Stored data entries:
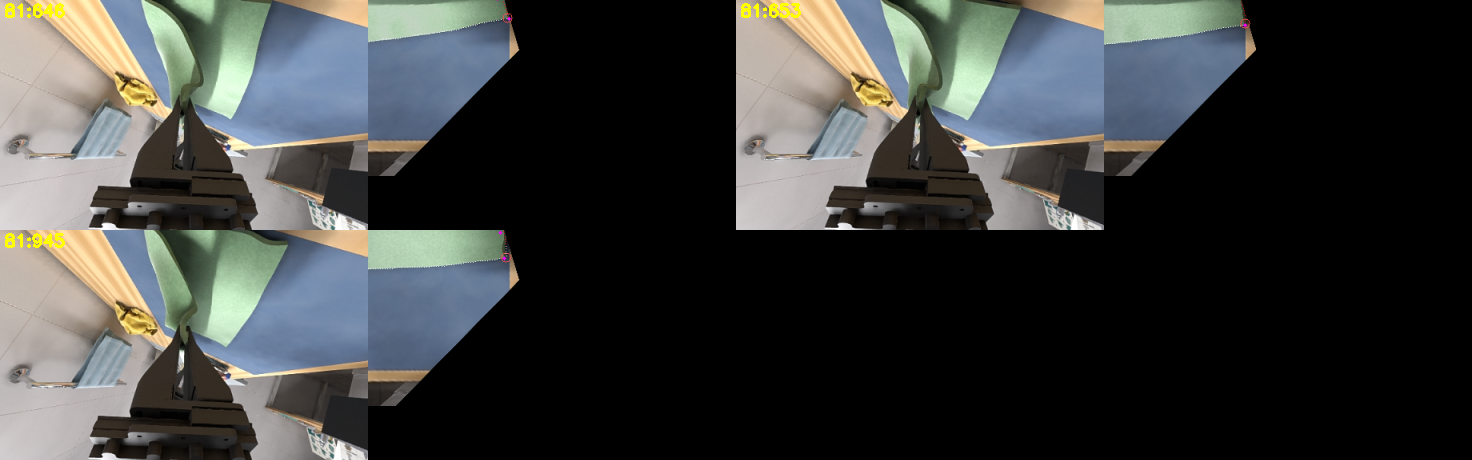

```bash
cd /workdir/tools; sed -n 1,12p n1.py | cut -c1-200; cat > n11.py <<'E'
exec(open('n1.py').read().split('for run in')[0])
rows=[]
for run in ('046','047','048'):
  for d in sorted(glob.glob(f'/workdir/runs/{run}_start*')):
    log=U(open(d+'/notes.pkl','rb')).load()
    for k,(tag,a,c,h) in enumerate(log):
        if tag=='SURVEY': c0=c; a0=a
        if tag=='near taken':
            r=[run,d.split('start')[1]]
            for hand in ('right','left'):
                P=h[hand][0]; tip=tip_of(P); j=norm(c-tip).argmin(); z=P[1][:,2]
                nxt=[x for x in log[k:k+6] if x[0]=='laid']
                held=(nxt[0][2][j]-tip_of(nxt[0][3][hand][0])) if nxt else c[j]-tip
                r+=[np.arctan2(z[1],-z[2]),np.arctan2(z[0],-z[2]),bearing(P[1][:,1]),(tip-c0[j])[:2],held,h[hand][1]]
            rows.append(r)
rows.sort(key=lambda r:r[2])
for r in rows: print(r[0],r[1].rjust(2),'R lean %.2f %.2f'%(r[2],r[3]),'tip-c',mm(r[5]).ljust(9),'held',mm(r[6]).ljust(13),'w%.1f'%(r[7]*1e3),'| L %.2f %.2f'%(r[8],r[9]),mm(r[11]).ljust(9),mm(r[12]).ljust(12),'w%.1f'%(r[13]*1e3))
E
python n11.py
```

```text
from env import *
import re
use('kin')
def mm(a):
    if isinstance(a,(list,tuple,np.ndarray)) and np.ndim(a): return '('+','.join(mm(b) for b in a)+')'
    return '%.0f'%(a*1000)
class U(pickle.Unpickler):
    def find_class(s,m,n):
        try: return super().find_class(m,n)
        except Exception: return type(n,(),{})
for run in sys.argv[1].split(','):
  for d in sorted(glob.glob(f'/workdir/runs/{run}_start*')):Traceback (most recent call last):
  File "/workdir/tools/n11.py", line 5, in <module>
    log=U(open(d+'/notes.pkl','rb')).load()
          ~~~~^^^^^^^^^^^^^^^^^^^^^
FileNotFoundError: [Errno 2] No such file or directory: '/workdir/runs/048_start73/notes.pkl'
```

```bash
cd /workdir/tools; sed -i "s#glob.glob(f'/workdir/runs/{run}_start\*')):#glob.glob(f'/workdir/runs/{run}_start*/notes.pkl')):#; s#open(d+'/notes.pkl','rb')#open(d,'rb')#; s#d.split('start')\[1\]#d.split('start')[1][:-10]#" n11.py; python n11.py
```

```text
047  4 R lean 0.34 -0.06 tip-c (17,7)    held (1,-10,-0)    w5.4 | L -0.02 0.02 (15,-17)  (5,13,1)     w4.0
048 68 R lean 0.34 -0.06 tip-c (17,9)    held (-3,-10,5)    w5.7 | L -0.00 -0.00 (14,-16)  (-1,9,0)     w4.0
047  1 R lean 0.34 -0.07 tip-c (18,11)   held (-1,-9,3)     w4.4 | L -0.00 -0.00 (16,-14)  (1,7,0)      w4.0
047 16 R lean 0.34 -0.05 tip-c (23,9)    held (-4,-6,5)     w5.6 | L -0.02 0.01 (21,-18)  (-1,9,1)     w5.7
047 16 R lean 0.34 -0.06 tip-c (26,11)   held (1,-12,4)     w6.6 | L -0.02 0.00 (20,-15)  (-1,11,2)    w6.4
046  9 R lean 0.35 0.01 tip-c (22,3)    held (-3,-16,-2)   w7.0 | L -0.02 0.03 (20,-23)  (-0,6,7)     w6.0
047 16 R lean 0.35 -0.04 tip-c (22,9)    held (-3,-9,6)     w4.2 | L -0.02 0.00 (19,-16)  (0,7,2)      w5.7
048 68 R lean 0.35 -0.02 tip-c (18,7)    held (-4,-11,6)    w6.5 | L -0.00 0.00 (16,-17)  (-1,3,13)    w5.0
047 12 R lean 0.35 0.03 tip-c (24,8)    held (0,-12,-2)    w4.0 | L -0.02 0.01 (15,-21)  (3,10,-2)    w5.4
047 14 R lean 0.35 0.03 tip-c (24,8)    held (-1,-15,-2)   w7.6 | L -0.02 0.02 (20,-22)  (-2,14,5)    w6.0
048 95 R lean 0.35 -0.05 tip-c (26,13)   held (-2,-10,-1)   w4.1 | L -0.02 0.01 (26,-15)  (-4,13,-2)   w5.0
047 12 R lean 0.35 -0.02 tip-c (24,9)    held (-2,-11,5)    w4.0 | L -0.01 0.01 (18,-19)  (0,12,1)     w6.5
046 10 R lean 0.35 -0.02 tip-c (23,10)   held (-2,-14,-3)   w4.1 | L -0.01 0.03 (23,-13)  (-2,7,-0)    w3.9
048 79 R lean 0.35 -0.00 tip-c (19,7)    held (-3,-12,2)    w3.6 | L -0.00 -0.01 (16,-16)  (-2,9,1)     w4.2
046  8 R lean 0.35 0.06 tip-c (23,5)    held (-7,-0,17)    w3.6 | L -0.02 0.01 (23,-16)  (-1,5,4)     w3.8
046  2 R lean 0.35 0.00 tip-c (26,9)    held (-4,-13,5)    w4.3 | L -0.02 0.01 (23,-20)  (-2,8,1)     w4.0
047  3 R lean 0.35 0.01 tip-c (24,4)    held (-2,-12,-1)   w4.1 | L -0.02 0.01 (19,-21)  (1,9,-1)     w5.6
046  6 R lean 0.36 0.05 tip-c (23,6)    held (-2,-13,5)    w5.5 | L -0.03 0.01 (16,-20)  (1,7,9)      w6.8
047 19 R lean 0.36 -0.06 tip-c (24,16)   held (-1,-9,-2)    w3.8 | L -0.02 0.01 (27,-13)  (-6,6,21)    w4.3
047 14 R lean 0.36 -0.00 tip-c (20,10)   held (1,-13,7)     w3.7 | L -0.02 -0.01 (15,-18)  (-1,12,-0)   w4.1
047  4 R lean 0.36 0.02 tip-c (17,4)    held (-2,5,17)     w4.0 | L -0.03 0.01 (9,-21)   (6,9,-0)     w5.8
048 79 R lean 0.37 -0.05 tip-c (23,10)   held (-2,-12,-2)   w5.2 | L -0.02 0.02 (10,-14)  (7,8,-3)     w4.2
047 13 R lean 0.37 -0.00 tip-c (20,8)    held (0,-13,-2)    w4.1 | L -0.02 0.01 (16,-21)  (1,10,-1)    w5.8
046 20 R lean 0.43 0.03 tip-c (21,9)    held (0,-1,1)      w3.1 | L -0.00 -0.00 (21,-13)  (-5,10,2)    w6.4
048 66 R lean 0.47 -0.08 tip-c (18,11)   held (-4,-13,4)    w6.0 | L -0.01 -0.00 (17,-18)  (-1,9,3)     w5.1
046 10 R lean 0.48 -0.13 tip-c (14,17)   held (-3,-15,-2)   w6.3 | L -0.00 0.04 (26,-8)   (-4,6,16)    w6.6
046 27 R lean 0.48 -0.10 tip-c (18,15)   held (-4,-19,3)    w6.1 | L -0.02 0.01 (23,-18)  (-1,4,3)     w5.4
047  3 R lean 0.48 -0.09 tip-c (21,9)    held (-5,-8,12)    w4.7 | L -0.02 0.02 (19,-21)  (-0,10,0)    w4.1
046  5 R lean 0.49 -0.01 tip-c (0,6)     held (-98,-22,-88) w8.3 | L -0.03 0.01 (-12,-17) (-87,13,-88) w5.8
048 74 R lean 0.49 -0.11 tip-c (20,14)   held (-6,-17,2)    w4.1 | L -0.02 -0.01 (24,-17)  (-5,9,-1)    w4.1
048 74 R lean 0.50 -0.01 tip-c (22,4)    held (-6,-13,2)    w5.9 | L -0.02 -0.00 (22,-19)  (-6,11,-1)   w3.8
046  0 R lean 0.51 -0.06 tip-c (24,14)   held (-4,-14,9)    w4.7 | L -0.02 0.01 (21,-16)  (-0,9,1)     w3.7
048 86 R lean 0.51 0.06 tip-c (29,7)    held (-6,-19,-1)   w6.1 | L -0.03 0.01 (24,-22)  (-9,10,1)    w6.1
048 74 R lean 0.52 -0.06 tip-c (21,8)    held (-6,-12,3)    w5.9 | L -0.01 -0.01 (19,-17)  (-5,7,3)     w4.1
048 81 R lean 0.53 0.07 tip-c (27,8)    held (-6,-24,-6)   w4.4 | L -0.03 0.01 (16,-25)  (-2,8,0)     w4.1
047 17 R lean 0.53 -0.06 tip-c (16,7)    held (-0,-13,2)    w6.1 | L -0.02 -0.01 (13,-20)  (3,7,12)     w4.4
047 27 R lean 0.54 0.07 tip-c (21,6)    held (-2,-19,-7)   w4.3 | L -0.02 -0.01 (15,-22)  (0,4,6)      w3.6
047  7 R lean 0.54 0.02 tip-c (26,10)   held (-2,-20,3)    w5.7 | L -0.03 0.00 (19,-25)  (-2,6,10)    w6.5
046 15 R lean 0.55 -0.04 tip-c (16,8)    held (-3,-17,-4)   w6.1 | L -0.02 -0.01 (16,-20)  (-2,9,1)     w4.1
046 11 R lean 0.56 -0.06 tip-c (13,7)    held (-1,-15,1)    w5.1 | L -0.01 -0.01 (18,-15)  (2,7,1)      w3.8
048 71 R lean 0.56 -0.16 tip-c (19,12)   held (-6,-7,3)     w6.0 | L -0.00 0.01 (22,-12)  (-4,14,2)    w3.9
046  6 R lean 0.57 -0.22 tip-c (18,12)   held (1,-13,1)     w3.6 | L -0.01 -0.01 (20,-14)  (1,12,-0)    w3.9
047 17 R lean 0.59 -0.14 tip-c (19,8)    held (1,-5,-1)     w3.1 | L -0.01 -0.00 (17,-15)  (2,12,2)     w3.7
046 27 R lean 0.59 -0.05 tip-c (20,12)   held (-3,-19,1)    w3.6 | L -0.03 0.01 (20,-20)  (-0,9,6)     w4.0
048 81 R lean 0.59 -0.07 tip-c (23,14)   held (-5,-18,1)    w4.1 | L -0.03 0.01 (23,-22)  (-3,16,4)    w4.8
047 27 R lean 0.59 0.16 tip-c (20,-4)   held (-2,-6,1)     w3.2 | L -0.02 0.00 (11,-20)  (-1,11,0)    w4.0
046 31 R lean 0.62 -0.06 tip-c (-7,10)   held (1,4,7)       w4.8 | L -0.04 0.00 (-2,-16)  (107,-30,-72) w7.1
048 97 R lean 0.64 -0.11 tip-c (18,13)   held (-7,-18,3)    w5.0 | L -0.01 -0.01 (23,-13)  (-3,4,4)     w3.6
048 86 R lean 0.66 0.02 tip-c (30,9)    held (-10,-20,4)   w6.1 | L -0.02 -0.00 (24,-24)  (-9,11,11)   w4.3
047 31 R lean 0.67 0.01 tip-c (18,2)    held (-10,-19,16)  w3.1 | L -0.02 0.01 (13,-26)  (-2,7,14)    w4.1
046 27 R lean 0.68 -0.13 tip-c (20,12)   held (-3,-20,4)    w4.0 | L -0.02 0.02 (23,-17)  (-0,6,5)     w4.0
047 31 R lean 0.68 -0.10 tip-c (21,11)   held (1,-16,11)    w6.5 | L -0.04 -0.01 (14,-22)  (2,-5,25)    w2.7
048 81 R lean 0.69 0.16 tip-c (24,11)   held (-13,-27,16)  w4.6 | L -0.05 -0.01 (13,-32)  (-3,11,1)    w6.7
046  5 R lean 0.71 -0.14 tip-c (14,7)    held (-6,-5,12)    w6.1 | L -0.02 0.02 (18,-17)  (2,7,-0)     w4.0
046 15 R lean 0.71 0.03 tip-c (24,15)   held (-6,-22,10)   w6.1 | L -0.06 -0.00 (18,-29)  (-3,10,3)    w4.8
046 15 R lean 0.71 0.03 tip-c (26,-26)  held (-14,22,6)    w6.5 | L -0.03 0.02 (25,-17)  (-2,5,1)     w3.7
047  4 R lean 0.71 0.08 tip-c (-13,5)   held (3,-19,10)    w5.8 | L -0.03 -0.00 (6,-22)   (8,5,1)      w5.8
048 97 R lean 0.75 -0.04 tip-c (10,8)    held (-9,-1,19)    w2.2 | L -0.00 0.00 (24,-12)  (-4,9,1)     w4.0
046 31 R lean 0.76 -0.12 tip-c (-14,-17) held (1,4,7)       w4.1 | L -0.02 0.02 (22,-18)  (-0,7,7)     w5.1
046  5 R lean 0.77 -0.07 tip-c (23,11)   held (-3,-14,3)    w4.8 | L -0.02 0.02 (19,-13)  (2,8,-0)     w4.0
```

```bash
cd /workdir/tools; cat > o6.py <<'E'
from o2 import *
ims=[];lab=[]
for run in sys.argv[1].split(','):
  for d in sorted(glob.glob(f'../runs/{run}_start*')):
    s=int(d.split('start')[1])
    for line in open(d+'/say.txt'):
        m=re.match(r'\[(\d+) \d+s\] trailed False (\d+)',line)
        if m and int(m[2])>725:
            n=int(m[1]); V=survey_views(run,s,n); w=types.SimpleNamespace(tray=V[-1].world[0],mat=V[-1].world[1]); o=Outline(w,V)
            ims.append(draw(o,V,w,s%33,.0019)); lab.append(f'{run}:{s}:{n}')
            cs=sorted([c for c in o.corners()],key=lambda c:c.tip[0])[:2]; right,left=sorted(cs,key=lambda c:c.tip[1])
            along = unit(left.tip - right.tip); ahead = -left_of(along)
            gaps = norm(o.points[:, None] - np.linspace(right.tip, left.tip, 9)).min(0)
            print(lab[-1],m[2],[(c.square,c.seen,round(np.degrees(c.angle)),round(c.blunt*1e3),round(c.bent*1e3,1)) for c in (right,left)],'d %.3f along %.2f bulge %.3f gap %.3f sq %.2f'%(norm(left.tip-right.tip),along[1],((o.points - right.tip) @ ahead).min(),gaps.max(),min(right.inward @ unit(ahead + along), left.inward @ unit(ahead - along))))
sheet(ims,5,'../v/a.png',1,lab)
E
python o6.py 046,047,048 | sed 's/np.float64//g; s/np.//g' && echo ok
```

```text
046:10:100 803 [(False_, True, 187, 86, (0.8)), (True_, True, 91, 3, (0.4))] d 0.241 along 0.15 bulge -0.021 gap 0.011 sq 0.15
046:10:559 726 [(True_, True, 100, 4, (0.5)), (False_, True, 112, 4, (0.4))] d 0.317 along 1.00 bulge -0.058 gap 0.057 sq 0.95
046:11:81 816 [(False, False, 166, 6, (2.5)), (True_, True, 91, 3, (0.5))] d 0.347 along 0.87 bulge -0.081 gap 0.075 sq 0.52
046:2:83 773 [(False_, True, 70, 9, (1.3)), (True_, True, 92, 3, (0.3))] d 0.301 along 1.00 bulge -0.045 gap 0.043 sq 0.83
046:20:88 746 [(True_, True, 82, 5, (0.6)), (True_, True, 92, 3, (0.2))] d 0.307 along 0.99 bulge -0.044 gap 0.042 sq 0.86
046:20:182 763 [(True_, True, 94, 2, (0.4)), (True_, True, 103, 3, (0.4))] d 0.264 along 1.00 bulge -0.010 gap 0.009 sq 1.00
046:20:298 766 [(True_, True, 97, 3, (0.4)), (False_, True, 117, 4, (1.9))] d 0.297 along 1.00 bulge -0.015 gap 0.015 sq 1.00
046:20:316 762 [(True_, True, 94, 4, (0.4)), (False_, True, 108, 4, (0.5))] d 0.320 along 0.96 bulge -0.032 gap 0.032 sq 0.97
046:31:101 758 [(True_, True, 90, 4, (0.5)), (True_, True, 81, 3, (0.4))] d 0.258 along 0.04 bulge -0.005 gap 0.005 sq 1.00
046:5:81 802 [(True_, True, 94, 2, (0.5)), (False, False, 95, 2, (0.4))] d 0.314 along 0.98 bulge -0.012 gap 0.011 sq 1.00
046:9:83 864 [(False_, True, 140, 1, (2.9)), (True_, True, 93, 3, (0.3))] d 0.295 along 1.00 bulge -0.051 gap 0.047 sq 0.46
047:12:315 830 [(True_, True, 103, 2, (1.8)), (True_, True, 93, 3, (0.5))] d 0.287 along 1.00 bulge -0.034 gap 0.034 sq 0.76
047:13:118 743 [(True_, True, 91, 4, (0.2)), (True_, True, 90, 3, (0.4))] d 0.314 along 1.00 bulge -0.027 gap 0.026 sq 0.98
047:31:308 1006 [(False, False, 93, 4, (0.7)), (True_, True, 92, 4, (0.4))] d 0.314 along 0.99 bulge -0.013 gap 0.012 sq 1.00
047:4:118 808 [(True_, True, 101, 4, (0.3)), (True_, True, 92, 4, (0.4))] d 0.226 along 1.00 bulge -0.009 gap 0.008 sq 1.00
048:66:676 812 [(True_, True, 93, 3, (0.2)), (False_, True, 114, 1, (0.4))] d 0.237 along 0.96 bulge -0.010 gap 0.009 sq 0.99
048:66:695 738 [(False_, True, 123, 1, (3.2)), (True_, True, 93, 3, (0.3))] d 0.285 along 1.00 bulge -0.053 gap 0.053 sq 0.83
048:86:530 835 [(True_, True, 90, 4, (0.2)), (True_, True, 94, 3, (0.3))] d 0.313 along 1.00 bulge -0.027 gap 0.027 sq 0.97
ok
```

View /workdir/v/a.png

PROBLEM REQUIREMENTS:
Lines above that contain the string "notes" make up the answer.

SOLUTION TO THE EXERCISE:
    log=U(open(d+'/notes.pkl','rb')).load()
    log=U(open(d+'/notes.pkl','rb')).load()
FileNotFoundError: [Errno 2] No such file or directory: '/workdir/runs/048_start73/notes.pkl'
cd /workdir/tools; sed -i "s#glob.glob(f'/workdir/runs/{run}_start\*')):#glob.glob(f'/workdir/runs/{run}_start*/notes.pkl')):#; s#open(d+'/notes.pkl','rb')#open(d,'rb')#; s#d.split('start')\[1\]#d.split('start')[1][:-10]#" n11.py; python n11.py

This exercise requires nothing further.